John Lennox - Science and Ethics


John Lennox MA, MA(Bioethics), PhD., DPhil, DSc., is Professor of Mathematics at the University of Oxford and Fellow in Mathematics and Philosophy of Science, and Pastoral Advisor at Green Templeton College. He is also Lecturer at Wycliffe-Hall, University of Oxford. He is a native of Northern Ireland and went to school there. He was then Exhibitioner and Senior Scholar at Emmanuel College Cambridge, where he also attended the last lectures of C.S. Lewis, and then became Reader in Mathematics at the University of Wales, Cardiff. During his 29 years in Cardiff he spent a year at each of the universities of Wuerzburg, Freiburg (as an Alexander von Humboldt Fellow) and Vienna and has lectured extensively in both Eastern and Western Europe, Russia and North America on mathematics, apologetics and the exposition of Scripture.

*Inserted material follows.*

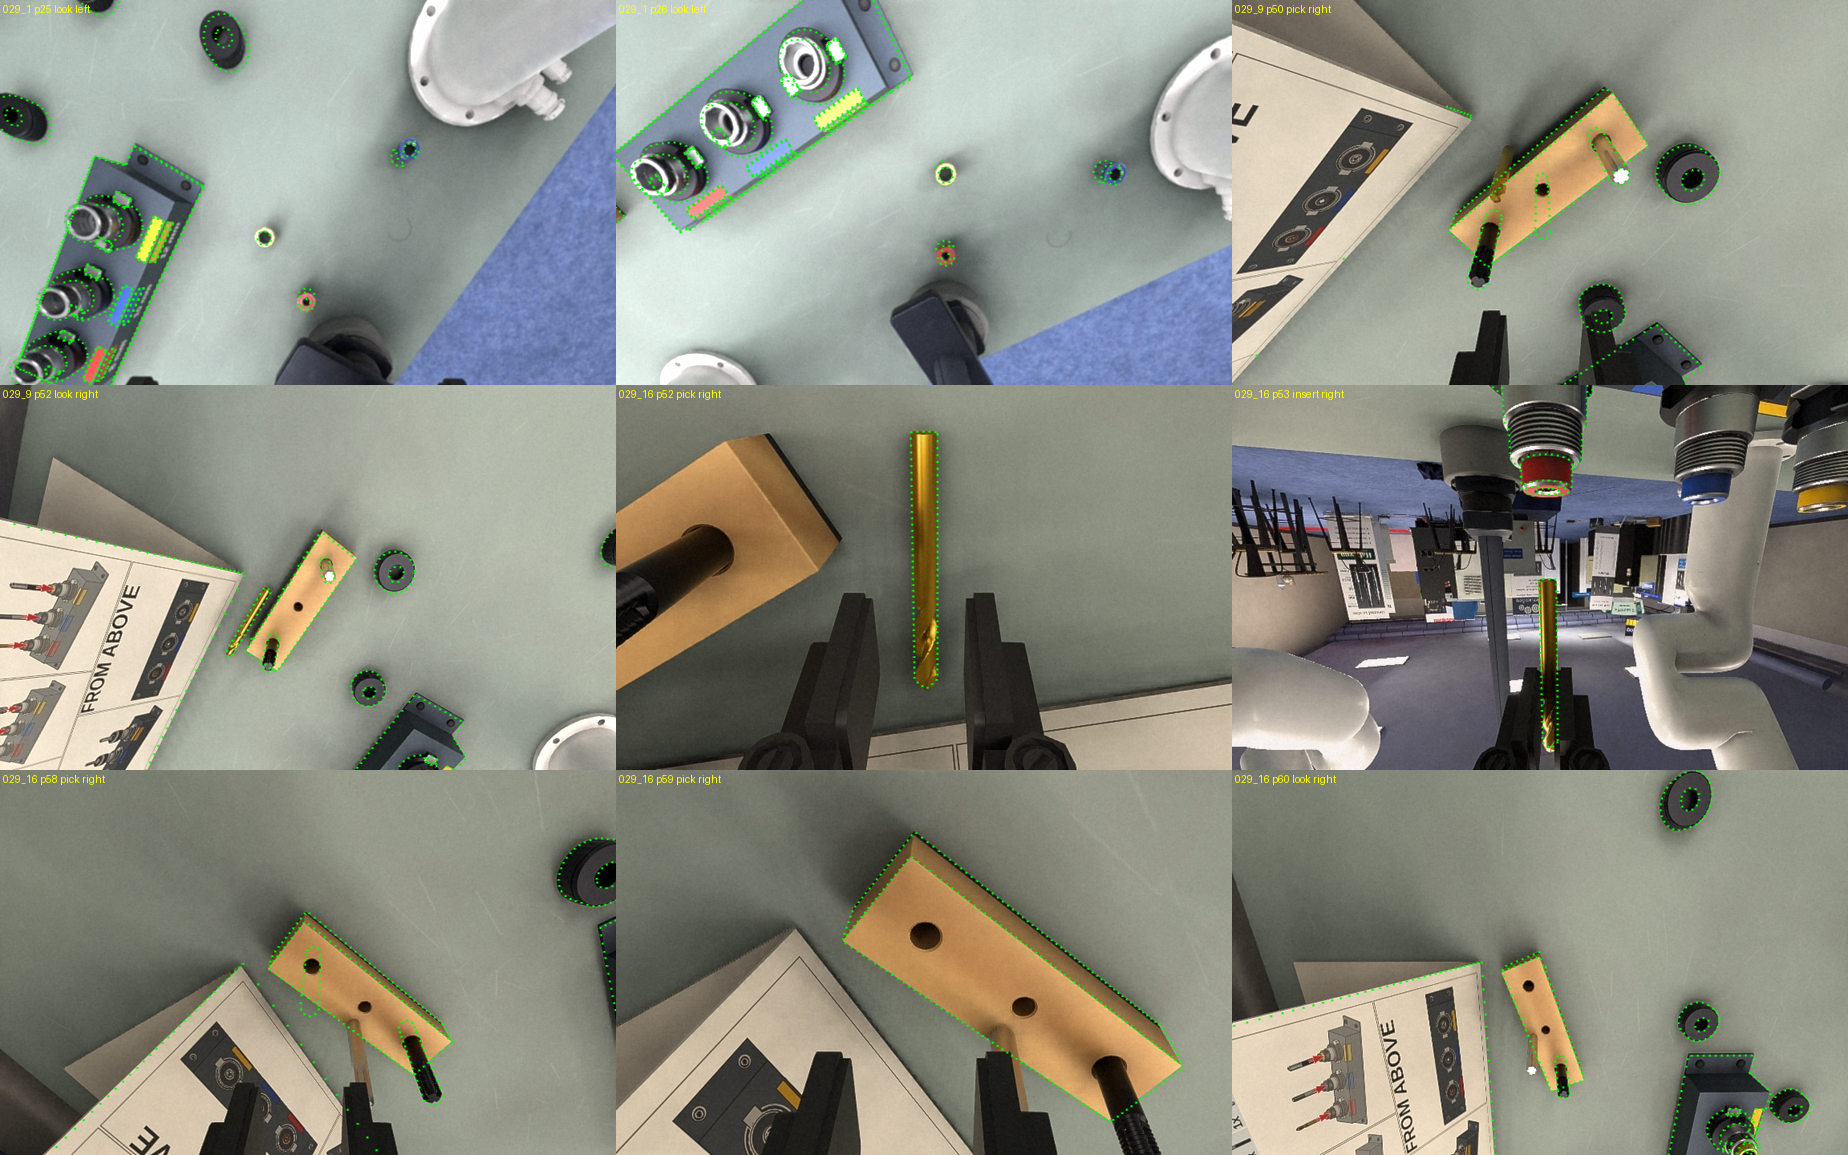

He has published over 70 peer-reviewed articles on mathematics and co-authored two Oxford Mathematical Monographs and has worked as a translator of Russian mathematics. He also speaks French and German.

In addition he teaches on Science and Religion in the University of Oxford and on Apologetics and Biblical Exposition at the Oxford Centre for Christian Apologetics. He is the author of a number of books on the relations of science with religion and ethics, the most recent of which are: Informetika, Budapest, Harmat-Keve, 2001; Hat die Wissenschaft Gott begraben? (Has Science buried God?), Brockhaus, 2002 (Spanish Clie 2003). Worldview 2004 with Professor D.W. Gooding (3 volumes in Russian and Ukrainian). His most recent book is "God's Undertaker - Has Science buried God?" (Lion Hudson 2007).

During the Cold War he made repeated visits over 25 years to many of the Communist countries and since the collapse of communism has visited Russia repeatedly speaking in Universities and Academies of Science.

He has been married to Sally (for 40 years) and they have three children and four grandchildren and live in the countryside near Oxford.